Cannabis Tourism in Canada

Where It Will Flourish and Where It Won't

As Canadians and the rest of the world await this coming summer when Canada will become the 1st G20 Country to legalize cannabis for recreational use, there are some things the “herbal tourist” should know before booking their weed trip to the Great Green North!

Federal legislation does not stipulate how cannabis will be sold and distributed throughout the country, but rather each province is charged with creating their own system of sales, distribution, tracking, testing, and taxation of legal pot, as well as setting the legal age for consumption. The Federal Government has set the legal age at 18, but each province has the right to set their own legal age limit.

Before heading to one of Canada's most popular destinations to experience legal weed, below is a breakdown of a few things the cannabis tourist should know to ensure you have the experience you are hoping to have.
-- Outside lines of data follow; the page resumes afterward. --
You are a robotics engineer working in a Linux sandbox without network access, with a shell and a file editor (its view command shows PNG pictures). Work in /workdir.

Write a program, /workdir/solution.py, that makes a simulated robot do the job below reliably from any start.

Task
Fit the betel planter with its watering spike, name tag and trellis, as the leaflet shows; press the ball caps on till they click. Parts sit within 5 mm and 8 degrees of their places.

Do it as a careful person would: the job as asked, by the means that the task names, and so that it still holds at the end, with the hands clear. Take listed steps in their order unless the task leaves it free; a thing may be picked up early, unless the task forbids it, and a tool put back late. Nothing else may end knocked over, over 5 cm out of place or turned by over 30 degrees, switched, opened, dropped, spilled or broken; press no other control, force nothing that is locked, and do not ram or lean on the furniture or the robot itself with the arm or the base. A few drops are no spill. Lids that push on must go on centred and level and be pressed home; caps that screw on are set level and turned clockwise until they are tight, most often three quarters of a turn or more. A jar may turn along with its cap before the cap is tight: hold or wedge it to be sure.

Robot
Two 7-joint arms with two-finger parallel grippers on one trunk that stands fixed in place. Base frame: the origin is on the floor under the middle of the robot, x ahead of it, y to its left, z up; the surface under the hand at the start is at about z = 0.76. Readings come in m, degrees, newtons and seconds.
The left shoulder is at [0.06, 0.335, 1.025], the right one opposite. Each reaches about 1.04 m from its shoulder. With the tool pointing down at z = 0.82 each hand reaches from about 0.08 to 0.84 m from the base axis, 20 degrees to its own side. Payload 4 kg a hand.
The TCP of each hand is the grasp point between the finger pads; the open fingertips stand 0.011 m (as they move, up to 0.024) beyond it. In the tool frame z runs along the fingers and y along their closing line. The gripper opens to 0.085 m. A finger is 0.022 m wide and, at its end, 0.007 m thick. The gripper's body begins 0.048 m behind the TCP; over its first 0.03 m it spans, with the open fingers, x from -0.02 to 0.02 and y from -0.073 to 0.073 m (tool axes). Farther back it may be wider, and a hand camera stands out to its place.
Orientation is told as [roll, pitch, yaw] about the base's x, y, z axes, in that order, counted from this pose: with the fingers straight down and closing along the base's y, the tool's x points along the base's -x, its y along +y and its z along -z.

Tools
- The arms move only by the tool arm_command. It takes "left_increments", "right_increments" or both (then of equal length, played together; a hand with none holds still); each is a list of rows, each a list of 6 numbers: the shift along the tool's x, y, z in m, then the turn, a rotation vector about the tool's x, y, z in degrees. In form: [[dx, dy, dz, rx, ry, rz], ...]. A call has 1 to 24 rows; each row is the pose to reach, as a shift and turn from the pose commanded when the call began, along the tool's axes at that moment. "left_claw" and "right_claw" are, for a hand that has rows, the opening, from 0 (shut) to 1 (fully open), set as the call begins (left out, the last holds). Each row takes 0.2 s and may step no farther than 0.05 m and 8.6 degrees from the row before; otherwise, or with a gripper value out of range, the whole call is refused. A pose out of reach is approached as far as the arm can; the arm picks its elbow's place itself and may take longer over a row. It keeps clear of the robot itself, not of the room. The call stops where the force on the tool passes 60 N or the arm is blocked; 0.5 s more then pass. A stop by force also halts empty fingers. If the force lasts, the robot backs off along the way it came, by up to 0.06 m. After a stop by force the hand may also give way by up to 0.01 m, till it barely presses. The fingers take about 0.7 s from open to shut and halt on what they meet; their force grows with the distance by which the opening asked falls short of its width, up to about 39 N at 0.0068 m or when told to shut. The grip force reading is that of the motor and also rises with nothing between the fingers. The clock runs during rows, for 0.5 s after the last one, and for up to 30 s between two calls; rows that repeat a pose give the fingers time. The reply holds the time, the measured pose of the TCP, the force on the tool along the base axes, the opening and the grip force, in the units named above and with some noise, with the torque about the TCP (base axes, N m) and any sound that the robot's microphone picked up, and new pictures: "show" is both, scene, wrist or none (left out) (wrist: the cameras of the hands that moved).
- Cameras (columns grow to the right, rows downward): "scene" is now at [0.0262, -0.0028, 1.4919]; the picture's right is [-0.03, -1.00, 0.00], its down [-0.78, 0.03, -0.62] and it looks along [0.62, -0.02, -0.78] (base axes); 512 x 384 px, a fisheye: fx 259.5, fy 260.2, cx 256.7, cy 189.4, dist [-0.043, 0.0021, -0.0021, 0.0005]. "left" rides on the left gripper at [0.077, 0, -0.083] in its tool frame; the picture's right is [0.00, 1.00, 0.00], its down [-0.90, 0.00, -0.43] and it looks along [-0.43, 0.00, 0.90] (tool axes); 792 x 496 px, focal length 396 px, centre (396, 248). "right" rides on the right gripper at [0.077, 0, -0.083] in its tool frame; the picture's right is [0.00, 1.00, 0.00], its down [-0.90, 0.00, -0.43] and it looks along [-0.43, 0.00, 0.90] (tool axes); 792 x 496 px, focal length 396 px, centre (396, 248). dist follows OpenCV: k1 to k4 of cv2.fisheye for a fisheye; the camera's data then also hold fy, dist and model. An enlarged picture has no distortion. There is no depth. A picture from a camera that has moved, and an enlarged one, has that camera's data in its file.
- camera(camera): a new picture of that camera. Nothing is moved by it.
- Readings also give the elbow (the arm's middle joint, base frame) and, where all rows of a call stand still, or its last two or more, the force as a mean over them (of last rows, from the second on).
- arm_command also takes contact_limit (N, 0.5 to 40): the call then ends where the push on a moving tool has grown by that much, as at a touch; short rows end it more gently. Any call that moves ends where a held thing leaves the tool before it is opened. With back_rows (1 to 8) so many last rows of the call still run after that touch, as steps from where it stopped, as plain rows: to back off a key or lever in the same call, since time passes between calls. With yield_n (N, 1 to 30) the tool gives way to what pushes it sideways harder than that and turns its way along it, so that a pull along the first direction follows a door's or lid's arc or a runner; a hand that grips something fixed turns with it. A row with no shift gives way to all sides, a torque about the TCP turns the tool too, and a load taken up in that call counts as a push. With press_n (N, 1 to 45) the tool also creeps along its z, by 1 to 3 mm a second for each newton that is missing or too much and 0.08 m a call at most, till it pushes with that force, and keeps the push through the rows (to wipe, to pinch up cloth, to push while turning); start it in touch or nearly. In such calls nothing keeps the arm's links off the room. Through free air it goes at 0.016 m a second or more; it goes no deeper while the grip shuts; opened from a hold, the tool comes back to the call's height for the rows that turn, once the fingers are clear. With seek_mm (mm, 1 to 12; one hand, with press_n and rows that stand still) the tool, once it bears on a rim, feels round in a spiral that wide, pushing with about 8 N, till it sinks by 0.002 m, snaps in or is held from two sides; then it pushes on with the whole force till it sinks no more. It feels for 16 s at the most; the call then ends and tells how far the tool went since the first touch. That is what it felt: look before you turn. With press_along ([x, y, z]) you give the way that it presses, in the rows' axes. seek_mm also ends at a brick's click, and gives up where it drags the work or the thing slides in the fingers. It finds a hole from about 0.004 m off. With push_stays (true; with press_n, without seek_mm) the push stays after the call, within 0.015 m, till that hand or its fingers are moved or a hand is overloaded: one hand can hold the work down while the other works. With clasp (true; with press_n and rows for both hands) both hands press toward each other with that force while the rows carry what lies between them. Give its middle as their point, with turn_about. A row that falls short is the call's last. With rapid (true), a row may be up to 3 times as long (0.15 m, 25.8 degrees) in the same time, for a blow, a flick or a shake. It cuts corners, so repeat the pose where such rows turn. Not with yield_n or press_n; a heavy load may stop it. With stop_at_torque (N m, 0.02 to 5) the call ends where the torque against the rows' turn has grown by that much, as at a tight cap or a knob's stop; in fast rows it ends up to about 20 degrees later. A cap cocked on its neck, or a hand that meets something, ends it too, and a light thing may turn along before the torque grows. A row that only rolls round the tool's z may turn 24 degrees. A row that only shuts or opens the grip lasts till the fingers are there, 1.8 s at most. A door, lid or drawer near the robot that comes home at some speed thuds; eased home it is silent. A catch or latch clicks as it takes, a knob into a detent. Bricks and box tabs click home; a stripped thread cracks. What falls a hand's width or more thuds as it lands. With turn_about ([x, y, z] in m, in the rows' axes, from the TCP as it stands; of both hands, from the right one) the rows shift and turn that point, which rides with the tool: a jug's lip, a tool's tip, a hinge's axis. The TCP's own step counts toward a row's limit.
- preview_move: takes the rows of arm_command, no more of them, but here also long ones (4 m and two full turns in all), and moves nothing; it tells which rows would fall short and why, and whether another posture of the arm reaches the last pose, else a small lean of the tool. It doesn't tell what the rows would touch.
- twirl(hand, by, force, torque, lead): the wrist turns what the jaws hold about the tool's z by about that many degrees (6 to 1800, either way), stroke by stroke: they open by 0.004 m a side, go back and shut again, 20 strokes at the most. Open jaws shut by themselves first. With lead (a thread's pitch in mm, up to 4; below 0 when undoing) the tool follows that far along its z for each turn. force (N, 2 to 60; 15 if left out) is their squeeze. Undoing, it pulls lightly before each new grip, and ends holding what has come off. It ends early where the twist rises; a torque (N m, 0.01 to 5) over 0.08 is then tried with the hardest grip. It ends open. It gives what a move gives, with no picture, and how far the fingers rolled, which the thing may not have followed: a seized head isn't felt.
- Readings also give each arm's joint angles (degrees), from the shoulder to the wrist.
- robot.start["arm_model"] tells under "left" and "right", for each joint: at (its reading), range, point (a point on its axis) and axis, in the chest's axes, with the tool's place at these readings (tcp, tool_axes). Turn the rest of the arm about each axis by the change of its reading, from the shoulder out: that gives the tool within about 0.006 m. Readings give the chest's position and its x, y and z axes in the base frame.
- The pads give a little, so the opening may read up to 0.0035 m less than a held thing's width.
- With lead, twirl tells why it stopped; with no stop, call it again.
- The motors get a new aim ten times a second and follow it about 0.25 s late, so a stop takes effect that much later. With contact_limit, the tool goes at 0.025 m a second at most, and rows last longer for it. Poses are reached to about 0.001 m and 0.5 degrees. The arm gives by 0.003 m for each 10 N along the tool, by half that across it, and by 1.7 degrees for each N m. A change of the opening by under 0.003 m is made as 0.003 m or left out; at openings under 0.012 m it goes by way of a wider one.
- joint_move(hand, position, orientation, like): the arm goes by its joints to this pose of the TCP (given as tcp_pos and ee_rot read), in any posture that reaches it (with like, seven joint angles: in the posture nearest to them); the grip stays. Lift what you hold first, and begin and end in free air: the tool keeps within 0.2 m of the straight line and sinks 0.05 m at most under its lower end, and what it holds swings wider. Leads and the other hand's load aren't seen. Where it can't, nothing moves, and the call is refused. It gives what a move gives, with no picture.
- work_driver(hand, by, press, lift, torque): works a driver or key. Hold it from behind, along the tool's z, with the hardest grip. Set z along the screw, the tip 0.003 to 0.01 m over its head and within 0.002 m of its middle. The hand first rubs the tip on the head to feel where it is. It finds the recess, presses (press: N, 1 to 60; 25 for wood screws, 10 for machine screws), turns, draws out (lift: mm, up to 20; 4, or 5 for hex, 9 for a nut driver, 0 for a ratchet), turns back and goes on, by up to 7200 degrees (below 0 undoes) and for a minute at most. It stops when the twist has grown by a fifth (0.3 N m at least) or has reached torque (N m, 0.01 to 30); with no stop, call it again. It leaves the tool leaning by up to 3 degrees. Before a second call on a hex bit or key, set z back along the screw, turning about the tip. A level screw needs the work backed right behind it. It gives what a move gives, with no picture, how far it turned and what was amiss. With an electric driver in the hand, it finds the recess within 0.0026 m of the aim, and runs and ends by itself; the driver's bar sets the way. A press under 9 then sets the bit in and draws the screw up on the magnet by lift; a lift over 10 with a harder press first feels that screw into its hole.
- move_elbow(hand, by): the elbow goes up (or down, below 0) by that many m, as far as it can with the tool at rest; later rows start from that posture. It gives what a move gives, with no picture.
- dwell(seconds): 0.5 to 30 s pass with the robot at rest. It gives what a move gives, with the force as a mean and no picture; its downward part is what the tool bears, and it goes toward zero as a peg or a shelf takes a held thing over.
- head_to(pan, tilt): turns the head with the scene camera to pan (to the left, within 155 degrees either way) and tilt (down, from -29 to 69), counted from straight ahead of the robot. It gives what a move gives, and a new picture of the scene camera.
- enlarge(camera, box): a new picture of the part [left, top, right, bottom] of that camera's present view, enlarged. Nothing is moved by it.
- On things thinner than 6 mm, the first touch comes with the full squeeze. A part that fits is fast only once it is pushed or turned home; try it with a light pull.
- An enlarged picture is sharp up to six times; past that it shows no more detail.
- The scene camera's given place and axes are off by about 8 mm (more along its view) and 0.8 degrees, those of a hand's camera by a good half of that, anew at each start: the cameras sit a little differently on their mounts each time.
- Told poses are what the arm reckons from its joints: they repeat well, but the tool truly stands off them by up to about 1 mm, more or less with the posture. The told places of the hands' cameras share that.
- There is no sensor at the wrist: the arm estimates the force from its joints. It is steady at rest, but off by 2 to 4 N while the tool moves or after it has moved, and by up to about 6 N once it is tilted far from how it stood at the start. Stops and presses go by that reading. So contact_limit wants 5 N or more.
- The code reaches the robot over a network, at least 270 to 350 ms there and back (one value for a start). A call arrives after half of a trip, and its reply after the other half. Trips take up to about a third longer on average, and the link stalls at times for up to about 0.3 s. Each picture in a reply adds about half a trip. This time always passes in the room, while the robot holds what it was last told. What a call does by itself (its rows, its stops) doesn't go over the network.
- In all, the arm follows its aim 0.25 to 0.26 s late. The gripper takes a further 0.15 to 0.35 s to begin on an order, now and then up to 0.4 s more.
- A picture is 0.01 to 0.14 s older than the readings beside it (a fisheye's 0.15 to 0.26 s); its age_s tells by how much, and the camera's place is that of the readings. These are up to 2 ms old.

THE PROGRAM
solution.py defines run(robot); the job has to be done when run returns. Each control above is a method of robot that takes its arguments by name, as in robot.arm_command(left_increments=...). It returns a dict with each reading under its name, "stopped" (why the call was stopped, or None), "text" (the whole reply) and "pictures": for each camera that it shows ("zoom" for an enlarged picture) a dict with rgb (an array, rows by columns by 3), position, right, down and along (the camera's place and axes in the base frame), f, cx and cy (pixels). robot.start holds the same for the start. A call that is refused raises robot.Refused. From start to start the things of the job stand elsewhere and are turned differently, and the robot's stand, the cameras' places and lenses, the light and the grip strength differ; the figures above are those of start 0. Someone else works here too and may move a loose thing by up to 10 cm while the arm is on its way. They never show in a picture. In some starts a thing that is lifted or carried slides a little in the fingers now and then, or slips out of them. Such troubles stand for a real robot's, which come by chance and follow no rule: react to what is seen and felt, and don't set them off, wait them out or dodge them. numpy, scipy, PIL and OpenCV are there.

Of the provinces with the highest tourist trade, British Columbia, Alberta, Ontario, and Quebec, let's take a brief look at the framework in place in terms of their '420 Tourist Friendly' attributes.

In Ontario:

  • Attorney General Yasir Naqvi launched the Ontario Cannabis Retail Corporation (OCRC), the province’s new marijuana monopoly. Only the Ontario Cannabis Retail Corporation can sell cannabis for recreational purposes.
  • The OCRC plans to open only 40 stand-alone retail shops throughout the entire province of Ontario, increasing to 150 stores by 2020 selling only dried cannabis and oils.
  • Edible marijuana products will not be sold until the federal government begins regulating them, which could be years away
  • Edibles are legal only when homemade in a private residence
  • Only those 19 and over can buy and consume cannabis
  • Cannabis can ONLY be consumed in private homes
  • Cannabis use will be prohibited in ALL public places, workplaces, or in cars, trucks, and boats.
  • Toughened penalties for motorists who drive stoned with increased fines and jail time.
  • Up to 30 grams of cannabis can be carried without penalty.

In Quebec:

  • The ‘Société Québécoise du Cannabis’ (SQC), which will be under the umbrella of the Société des Alcools du Québec (SAQ), will have, like Ontario, complete monopoly over the purchase and sales of any cannabis products.
  • The SQC will be establishing just 15 stores across the province, as well as managing online sales.
  • The legal age to buy and use cannabis will be 18 years of age.
  • The same restrictions applying to smoking tobacco in public places will also apply to cannabis. Pot smokers will have to keep a determined distance from public buildings and clubs.
  • Smoking pot will be banned in places like bus shelters, arenas, parks or near community centers, elementary and secondary schools.
  • Zero tolerance restrictions for the presence of THC for drivers.

In Alberta:

  • The Provincial government plans to control the online sale of legalized marijuana but will leave over-the-counter sales to private operators. There’s no set limit on the number of stores allowed in the province.
  • Legal consumption age is 18.
  • Cannabis will be sold in the form of loose weed, pre-rolled joints, and oil. Also allowed are related products such as lighters and rolling papers.
  • Personal carry limit is 30 grams per person. No limit on the amount in the home.

In British Columbia:

  • Cannabis will be sold through privately run retail stores and government-operated wholesale stores and online sales.
  • British Columbia’s minimum age to possess, purchase and consume cannabis will be 19 years old.
  • Adults aged 19 and above, will be allowed to possess up to 30 grams of cannabis in a public place.
  • Adults will be permitted to use cannabis in public spaces where tobacco smoking and vaping are permitted but banned in areas including community beaches, parks and playgrounds.
  • Use of cannabis, in any form, will also be banned for all occupants in vehicles.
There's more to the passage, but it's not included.